|
Hâlâ İsrail’den ‘kanıt’ bekliyorlar!

“BM-Filistinli Mültecilere Yardım Ajansı(UNRWA)”
yaklaşık 6 milyon Filistinli mülteciye 1950’den itibaren insanî yardım sağlıyor. Ajansın 13 bini Gazze’de olmak üzere bölgede 30 bin civarında çalışanı bulunuyor. İsrail ise öteden beri Ajansın kapatılması için çalışıyor.
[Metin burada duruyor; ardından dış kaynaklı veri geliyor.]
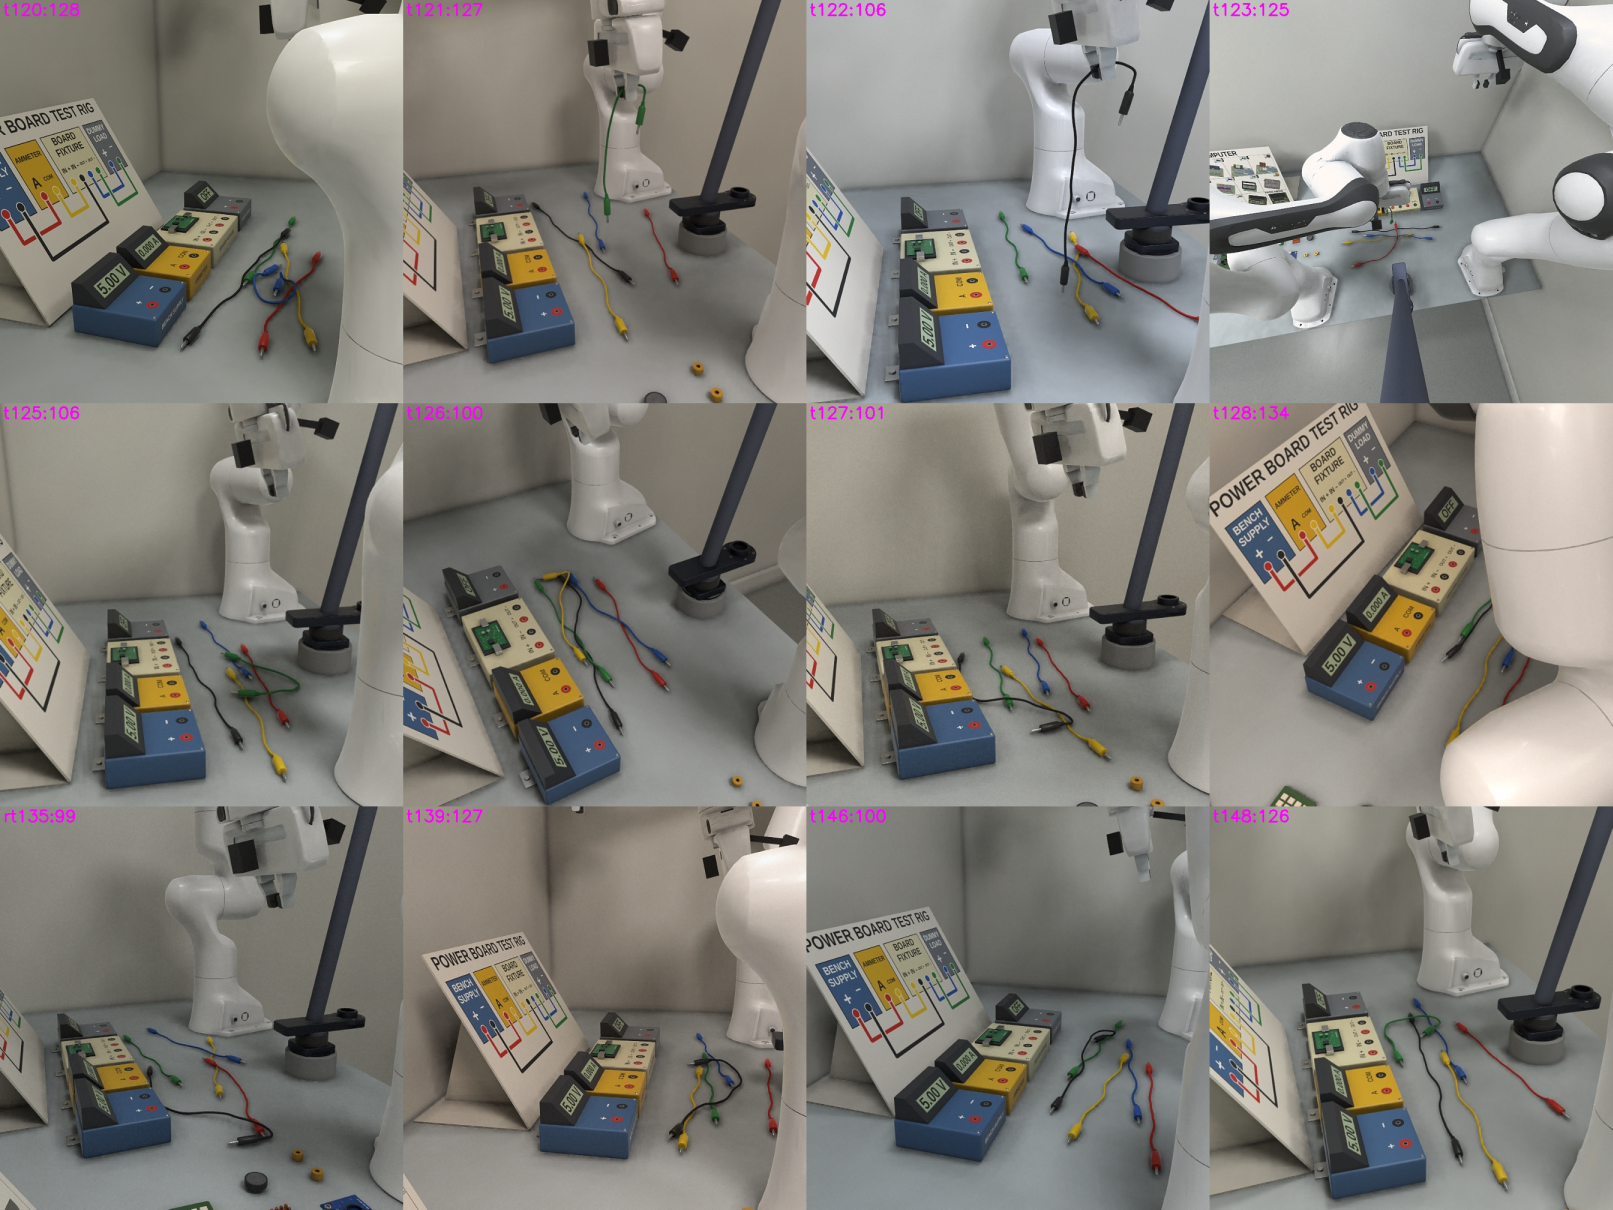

İsrail, Ajansın 12 çalışanın Hamas’ın 7 Ekim 2023’te gerçekleştirdiği operasyonlara katıldığı iddiasıyla, Batılı ülkelerden Ajansa malî katkılarını kesmelerini istemişti. ABD ve çoğu Avrupa’dan 18 ülke, İsrail’in düzmece iddialarına dayanarak katkılarını derhal askıya almıştı. Ajans yönetimi de kanıt beklemeden ikisi hayatta olmayan 12 çalışandan 9’unu kovmuştu.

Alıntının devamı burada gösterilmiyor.